In their review of City College of San Francisco, the Accrediting Commission for Community and Junior Colleges did not discuss the pay and treatment of adjunct professors. In fact, their report indicated that there were too many full-timers at City. But they did compel part-time faculty members to participate in curricular planning, student learning outcomes and faculty evaluations.

“Colleges have been telling us they don’t have the money to pay part-time faculty to do this. Our response has been that they must do it,” ACCJC President Barbara Beno told the Chronicle of Higher Education in 2012. For a huge college like City, managing an army of part-timers is costly, and a lot of administrative work.

“It’s ironic that the community college system relies so heavily on part-timers, because it’s structured for full timers,” Jackson said. “It assumes your sense of place, your ability to stick around.”

Many teachers at City say the accreditation crisis has simply meant more work for them.

“They’re demanding more of us,” Graham said. Many teachers find the new emphasis on student learning outcomes an extra burden. Teachers are also under pressure to create “attendance rosters,” which estimate how much time students spend on schoolwork outside of class.
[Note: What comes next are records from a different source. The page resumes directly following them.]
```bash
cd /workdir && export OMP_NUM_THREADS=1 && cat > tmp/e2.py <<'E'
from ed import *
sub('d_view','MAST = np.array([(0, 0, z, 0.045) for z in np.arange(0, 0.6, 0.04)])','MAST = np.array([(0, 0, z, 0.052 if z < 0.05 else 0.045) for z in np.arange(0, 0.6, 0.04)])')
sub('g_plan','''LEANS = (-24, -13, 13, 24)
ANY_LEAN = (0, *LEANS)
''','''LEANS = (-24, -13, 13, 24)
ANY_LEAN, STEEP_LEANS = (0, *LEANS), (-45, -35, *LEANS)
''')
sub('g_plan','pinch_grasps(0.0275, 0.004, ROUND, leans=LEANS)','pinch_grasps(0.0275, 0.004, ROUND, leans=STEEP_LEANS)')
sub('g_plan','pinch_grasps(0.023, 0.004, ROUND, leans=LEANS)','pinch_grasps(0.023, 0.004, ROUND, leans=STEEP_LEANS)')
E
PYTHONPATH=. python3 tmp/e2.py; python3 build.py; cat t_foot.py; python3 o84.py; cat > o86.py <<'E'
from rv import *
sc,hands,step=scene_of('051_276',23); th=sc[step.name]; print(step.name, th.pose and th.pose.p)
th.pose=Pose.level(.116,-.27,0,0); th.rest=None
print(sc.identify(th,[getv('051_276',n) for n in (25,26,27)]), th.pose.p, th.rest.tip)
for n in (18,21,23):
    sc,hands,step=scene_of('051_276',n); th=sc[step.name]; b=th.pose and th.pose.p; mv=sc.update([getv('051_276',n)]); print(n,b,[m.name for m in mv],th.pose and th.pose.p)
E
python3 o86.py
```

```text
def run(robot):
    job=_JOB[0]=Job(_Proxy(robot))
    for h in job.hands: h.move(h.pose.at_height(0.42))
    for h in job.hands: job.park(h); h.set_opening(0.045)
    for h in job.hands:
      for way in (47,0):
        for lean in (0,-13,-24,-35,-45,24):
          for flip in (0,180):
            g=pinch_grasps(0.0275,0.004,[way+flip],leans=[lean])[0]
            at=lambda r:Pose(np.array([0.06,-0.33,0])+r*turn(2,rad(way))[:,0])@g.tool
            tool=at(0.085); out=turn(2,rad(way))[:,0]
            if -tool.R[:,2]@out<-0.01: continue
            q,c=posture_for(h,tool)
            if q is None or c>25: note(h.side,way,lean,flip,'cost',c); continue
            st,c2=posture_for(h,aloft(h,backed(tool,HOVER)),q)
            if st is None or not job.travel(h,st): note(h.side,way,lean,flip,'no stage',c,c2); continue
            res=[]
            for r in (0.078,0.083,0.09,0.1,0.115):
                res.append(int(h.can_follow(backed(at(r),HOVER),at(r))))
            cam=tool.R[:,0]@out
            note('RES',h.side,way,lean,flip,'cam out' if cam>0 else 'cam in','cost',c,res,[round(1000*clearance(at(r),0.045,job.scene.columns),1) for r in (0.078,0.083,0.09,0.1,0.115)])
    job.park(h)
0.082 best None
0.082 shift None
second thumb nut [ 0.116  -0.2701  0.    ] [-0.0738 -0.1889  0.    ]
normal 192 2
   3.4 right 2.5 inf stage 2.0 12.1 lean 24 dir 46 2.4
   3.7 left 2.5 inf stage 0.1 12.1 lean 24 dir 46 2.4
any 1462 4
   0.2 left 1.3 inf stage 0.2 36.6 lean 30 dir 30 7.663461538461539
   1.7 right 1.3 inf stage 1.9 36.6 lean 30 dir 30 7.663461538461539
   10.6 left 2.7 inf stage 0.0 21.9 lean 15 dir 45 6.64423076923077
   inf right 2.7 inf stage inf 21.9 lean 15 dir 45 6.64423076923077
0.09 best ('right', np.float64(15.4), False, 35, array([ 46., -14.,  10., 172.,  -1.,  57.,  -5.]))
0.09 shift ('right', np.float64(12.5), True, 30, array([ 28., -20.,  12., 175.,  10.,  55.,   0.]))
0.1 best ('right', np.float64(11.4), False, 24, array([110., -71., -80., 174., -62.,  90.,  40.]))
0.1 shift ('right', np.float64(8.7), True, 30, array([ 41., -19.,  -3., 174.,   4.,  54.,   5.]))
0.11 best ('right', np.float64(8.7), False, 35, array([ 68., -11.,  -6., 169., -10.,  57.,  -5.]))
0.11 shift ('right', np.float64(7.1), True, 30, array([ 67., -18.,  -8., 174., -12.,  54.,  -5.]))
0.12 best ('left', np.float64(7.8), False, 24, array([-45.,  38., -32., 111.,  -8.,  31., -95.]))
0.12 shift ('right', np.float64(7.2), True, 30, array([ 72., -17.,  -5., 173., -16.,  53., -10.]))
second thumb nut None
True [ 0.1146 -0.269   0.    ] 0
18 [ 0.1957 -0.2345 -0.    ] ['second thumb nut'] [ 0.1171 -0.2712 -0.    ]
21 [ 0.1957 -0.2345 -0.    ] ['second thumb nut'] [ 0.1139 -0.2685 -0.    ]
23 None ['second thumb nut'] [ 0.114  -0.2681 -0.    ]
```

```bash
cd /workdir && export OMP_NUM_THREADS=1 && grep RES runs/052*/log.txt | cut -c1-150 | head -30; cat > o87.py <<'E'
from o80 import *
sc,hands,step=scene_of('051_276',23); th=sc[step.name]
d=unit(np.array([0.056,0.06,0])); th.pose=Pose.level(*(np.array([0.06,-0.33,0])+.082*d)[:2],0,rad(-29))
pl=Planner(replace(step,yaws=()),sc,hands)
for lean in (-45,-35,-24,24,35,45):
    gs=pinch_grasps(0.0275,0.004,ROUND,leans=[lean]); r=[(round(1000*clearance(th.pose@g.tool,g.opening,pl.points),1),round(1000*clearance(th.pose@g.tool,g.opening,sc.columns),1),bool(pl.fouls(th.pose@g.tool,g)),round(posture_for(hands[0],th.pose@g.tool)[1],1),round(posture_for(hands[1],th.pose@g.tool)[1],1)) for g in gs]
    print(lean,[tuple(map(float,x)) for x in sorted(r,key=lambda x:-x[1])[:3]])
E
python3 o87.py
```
This spring, Mary Faith Cerasoli staged a one-woman protest against the working conditions of adjuncts in Albany, NY. Cerasoli, who is homeless and finds little hope of overcoming mounting health care debts on a $22,000 annual salary, sparked a social media following when adjuncts across the country tweeted photos of themselves holding signs that read, “I am Mary Faith.”

“Adjuncting is the bridge to nowhere,” she told PBS. “I would never recommend becoming a professor to my students.”

After 38 years of freeway flying, Jackson would like nothing more than to teach full time. The fashion instructor has seen some progress for part-timers. Thanks to the teachers union, she now has a retirement plan.  

But she still makes less than a tenured teacher. She loses health benefits every summer and is forced to rely on unemployment. She’s laid off during the winter holiday season. And she’s never had a paid vacation.

Freeway flyers may cobble together enough jobs to work the equivalent of a full-time schedule, but that doesn’t mean they enjoy the same benefits.

“To make a living,” Jackson said, “I have to keep moving.”